Akademik Veri Yönetim Sistemi
INTERNATIONAL SYMPOSIUM on Materials for Energy Storage & Conversion , Muğla, Türkiye, 17 - 21 Temmuz 2023, ss.0-1, (Özet Bildiri)
The recovery of lithium-ion batteries is essential to reduce potential environmental problems due to their toxic components which are critical primary sources. To reduce greenhouse gas emissions and transition to low-carbon extraction of critical metals, usage of solvometallurgical methods have increased in recent years. The solvometallurgical leaching is a “green chemistry” application which uses the solvents based on renewable resources, biodegradable and reducing the environmental impact of the recovery process. Solvometallurgy becomes a prominent method owing to the minimum use of water, lower temperatures, almost no processing wastes and using of nontoxic solvents compared to the classical leaching methods. Additionally, solvometallurgical methods can be used to recover a wider range of metals from a variety of sources. In this study, spent lithium-ion battery cathode active powder from same brand and same model (Bower-Original) was used as a raw material which includes Li, Ni, Mn, Co metals. Spent lithium-ion batteries were discharged in acetic acid solution for 24 hours to prevent short circut problems during dismantled of batteries. Cathode active powder were striped from cathode plate manually from aluminium foil to increase leach efficiency due to reduced amount of redundant components. XRD, TG/DTA, SEM and ICP-MS analyses were performed to characterize the cathode active powder. Based on XRD analyses, the peak observed for LiCo1/3Ni1/3Mn1/3O2 is characteristic of NMC cathode material and can be fitted within the 96-400-2444 ICDD number.

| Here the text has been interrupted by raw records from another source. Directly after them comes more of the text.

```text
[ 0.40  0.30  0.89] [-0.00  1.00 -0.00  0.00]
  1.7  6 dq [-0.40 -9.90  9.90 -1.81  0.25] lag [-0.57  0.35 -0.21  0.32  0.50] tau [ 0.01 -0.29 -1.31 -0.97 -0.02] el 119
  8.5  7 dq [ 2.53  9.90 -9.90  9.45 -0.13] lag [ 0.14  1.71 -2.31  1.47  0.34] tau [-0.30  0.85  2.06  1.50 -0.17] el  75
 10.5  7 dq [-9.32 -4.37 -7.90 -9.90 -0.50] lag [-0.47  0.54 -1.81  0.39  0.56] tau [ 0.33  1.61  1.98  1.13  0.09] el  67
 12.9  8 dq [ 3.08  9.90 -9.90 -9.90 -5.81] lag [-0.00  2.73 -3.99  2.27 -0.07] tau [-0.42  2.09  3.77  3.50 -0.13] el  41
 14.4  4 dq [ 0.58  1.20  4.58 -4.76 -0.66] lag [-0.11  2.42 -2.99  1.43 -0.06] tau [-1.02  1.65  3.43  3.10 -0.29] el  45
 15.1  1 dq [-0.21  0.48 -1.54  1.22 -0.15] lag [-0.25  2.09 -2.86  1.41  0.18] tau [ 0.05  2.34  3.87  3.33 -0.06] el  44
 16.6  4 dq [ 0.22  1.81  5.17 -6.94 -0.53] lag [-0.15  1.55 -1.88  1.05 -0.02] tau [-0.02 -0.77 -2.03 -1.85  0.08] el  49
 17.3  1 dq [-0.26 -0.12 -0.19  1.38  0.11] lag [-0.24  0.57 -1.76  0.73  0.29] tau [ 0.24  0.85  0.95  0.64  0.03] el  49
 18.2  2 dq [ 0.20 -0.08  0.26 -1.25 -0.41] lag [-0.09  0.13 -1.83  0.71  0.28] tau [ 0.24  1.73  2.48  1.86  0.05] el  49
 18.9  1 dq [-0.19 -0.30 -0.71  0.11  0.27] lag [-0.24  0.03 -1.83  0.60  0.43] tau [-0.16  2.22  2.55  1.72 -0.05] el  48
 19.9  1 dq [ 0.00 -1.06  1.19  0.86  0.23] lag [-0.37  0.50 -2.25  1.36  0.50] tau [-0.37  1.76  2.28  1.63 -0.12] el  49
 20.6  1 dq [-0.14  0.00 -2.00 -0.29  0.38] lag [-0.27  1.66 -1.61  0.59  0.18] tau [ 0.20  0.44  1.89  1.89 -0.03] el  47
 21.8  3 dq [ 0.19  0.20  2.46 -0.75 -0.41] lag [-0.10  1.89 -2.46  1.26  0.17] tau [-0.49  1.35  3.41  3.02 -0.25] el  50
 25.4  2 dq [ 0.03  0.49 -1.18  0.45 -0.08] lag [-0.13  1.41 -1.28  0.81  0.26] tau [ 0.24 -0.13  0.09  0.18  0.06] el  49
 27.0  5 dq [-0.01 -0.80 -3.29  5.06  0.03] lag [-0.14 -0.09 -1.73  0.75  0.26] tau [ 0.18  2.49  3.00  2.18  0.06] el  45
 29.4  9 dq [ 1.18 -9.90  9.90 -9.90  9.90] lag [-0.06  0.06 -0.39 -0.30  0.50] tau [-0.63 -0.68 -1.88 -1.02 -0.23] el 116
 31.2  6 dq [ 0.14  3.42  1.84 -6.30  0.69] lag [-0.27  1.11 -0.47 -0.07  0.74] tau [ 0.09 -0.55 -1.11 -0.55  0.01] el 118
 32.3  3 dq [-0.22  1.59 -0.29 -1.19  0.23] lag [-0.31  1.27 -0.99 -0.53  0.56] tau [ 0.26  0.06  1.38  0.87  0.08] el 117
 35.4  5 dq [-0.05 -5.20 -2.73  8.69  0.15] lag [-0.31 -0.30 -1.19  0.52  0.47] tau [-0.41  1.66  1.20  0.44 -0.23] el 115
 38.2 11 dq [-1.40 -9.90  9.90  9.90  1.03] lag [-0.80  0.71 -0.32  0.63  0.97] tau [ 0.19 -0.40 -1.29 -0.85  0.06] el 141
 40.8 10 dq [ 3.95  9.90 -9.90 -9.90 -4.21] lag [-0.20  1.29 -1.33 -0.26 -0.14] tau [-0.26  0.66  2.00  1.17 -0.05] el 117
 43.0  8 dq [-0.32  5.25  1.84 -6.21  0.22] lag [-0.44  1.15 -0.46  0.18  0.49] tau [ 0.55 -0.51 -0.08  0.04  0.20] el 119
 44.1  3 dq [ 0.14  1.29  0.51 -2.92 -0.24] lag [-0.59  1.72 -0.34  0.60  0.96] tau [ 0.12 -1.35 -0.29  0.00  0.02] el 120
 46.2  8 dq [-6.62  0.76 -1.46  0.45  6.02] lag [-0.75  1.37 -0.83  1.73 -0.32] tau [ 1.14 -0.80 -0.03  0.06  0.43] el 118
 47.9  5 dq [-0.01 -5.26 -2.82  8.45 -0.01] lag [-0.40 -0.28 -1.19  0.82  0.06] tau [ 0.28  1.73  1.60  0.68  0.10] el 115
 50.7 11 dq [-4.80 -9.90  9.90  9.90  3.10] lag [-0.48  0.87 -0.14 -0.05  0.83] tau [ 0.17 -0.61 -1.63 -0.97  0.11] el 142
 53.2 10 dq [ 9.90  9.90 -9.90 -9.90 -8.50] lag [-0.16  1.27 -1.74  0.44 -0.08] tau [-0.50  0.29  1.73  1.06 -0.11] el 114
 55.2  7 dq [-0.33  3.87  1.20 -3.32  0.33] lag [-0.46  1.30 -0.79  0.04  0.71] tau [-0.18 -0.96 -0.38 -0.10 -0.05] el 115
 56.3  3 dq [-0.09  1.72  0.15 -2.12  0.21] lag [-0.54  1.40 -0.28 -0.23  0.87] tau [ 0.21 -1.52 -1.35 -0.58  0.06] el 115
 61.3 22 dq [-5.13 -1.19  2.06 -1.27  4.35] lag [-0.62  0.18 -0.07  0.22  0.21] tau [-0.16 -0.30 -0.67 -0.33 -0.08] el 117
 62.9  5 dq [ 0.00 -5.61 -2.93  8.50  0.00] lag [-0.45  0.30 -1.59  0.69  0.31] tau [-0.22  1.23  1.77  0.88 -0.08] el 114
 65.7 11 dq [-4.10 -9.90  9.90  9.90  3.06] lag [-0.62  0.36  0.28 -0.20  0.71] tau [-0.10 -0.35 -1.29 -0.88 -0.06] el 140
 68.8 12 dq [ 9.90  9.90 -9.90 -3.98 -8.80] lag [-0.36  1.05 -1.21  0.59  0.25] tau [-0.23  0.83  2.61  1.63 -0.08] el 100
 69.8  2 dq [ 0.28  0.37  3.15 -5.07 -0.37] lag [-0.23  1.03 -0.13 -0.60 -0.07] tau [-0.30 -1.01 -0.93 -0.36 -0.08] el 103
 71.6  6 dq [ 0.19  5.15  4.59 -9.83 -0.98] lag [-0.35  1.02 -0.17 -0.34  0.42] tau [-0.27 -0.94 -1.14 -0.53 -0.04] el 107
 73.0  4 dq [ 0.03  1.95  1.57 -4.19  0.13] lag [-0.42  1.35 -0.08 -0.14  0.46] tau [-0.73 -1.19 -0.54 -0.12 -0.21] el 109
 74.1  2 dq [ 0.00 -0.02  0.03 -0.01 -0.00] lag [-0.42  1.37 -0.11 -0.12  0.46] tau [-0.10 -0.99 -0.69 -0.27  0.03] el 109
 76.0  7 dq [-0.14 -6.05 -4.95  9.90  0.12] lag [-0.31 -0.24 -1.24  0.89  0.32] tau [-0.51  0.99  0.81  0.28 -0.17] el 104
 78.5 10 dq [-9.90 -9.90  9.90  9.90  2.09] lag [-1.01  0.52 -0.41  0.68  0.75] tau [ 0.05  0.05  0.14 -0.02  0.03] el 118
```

ChCl:EG (Choline Chloride:Ethylene Glycol) was selected as leaching solvent. Leaching temperature selected between 80oC-160oC for ChCl:EG experiments. The solid/liquid ratio and stirring speed used in the process were both kept constant at 1:100 and 375 rpm, respectively. Leaching time (4-12 h) and temperature effects to leaching efficiencies were investigated. The leaching efficiency of the metals were determined by ICP-MS analysis of the leach solution. The results of the analysis indicate that increasing the process temperature and reaction time had a positive impact on the leaching behavior of the cathode materials. This can be attributed to the fact that higher temperatures and longer reaction times promote greater solubility and reactivity of the cathode materials in the solvent system. The increase in temperature can enhance the rate of the reaction and facilitate the dissolution of metals from the cathode material into the solvent while longer reaction times provide sufficient contact time for the solvent to dissolve more of the target metals from the cathode material. Consequently, it can be inferred that optimizing the process temperature and reaction time can lead to improved leaching efficiency of the cathode materials, which can be advantageous for the recovery of critical metals from spent lithium-ion batteries. This work was financially supported by the TUBITAK-1001 The Scientific and Technological Research Projects Funding Program (Project number:122M529).